Brothers, We Are Not Professionals also includes chapters which encourage pastors to pray, to be good stewards of their bodies, and to love their wives. It may seem that such admonitions would be redundant for men who have been called to teach others what God’s Word says, but we know the sin and hypocrisy that lurks in our hearts, so it’s valuable to hear the reminders from another pastor who has seen the problem and is concerned. I also found especially interesting the chapter titled, “Brothers, Show Your People Why God Inspired Hard Texts.”
Some chapters in the book, however, are not just unhelpful but actually contain false teaching. The title of Chapter 23, “Brothers, Magnify the Meaning of Baptism,” may sound promising, but the author proceeds to deprive baptism of its true meaning. Taking on 1 Peter 3:21, a passage which he concedes “frightens many Baptists away,” he all but ignores the phrase, “baptism that now saves you.” Instead he focuses on the final part of the verse to conclude, “Baptism is the outward appeal of faith to God in the heart” (158). In the chapter, “Brothers, God Loves His Glory,” Piper’s theological emphasis as a Baptist comes through when he repeatedly makes statements, such as, “Let us declare boldly and powerfully what God loves most—the glory of God” (9). The same is true when the author writes, “Superficial appearances to the contrary, this does not imply that true saints can lose their salvation” (128). In addition, Piper makes a statement that has the potential to damage souls with its confusion of law and gospel when he writes, “The only true sorrow for not having holiness comes from a love for holiness, not just from a fear of the consequences of not having it” (141).
Some years ago, Brothers, We Are Not Professionals was rated by Preaching magazine as one of the “Ten Best Books Every Preacher Should Read.” Given the number of doctrinal concerns with the book, it would be difficult to recommend it in good conscience.
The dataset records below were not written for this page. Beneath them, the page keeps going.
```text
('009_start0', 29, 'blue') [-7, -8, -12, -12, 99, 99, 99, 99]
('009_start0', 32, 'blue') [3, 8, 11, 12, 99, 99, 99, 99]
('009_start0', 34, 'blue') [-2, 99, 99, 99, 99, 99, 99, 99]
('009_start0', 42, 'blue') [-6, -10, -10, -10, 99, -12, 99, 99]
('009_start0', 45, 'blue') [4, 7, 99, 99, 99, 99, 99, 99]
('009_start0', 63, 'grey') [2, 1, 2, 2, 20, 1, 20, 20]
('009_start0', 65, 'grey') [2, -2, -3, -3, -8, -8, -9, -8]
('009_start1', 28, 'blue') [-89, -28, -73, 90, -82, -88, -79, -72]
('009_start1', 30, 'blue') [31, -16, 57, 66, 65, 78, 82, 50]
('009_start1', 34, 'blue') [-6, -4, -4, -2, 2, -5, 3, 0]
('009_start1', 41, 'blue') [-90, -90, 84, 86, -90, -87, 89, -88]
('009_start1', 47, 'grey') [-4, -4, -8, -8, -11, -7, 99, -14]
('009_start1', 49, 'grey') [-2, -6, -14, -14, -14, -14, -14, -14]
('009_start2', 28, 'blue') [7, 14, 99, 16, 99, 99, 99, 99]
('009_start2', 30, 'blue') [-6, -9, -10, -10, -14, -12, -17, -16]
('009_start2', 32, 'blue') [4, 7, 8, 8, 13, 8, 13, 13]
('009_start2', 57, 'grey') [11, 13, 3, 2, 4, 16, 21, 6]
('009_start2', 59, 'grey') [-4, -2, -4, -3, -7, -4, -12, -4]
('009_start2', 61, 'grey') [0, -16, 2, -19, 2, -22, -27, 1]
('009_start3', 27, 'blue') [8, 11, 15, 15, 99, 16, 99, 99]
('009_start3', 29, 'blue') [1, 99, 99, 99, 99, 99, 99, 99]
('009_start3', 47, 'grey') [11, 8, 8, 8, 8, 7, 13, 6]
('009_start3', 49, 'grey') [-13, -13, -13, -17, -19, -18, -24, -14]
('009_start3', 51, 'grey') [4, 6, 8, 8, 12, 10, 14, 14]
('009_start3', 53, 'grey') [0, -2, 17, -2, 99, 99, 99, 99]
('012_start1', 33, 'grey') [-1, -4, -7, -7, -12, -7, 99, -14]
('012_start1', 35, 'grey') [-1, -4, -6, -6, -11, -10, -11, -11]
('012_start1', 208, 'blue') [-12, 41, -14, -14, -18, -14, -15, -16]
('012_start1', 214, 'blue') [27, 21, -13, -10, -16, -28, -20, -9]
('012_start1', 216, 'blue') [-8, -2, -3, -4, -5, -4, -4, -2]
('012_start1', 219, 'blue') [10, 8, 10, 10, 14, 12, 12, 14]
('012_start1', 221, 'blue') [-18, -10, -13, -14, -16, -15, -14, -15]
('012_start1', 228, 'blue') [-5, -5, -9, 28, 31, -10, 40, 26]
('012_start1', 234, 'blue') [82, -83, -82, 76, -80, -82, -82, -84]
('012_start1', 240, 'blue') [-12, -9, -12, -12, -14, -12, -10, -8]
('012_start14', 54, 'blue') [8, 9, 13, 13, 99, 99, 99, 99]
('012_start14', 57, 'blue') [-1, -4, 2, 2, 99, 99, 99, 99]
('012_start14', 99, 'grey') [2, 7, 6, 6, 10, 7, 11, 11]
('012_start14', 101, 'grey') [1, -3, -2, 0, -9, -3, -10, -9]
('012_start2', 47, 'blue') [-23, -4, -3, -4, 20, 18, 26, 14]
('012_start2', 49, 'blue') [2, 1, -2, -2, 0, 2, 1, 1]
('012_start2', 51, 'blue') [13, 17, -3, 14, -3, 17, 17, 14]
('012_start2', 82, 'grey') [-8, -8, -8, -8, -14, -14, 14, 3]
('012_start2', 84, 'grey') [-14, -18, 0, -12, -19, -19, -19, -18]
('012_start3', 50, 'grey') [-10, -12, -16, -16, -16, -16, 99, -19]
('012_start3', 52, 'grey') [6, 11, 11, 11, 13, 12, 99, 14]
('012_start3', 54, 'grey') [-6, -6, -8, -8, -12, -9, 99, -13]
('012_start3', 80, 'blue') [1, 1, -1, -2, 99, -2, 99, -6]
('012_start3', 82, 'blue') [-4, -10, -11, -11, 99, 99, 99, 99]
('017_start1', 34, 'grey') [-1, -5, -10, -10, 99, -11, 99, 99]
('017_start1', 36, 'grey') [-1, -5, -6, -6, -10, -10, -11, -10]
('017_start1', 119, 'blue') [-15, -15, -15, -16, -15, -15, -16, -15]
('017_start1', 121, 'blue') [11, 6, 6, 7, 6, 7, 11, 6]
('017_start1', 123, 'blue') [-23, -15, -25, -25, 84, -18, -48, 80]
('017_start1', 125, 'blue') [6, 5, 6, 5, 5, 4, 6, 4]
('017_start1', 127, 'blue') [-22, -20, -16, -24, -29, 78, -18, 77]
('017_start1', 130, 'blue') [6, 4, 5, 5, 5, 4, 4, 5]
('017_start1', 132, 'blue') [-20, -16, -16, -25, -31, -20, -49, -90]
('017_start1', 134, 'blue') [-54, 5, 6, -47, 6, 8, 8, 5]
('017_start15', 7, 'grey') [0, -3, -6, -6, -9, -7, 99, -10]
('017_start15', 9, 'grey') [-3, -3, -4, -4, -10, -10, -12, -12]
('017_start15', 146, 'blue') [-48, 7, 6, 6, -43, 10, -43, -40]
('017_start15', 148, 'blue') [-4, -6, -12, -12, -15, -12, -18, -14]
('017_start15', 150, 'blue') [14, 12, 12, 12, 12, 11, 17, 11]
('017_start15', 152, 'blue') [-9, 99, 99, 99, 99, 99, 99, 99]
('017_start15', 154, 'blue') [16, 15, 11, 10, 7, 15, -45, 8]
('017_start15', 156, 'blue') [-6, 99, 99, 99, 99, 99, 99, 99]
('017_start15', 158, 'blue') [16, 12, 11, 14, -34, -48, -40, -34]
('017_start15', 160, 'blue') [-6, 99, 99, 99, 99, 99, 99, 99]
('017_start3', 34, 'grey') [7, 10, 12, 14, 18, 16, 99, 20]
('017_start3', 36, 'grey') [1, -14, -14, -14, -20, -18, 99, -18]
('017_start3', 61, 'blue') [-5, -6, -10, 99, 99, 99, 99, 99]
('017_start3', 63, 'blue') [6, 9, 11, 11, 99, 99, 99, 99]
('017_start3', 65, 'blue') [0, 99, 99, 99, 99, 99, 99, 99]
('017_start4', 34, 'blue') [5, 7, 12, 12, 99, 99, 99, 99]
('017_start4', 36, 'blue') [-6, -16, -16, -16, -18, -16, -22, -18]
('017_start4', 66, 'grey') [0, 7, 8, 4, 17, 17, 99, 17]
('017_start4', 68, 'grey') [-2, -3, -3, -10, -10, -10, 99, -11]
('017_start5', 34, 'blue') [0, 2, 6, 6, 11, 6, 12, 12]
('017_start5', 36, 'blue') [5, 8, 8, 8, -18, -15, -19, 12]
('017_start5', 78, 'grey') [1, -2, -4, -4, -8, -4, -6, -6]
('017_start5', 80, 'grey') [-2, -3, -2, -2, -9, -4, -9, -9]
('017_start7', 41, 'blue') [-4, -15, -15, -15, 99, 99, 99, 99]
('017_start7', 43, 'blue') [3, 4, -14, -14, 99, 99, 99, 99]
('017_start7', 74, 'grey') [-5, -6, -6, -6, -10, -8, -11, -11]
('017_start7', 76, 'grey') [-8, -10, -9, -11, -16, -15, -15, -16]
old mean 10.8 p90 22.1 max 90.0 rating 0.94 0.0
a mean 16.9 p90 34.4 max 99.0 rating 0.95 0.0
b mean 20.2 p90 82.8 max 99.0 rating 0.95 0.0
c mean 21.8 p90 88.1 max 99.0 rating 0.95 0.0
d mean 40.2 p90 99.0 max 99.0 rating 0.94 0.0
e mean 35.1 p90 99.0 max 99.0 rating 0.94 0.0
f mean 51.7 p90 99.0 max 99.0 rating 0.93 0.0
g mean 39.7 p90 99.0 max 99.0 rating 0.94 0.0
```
After the preface and the first chapter, the author did not continue to connect the dangers of “professionalism” with the subjects addressed in each chapter. In addition, the meaning of the phrase used in the subtitle, “radical ministry,” is one the reader would have to understand by inference rather than by a direct statement of what the author means with it. The book, however, does offer some good insight into the ministry priorities of one of this country’s most well-known Evangelical leaders—and along the way he says some things with which I’d strongly agree.
John Piper is founder and teacher of desiringGod.org and chancellor of Bethlehem College and Seminary in Minneapolis. For 33 years, he served as pastor of Bethlehem Baptist Church in Minneapolis.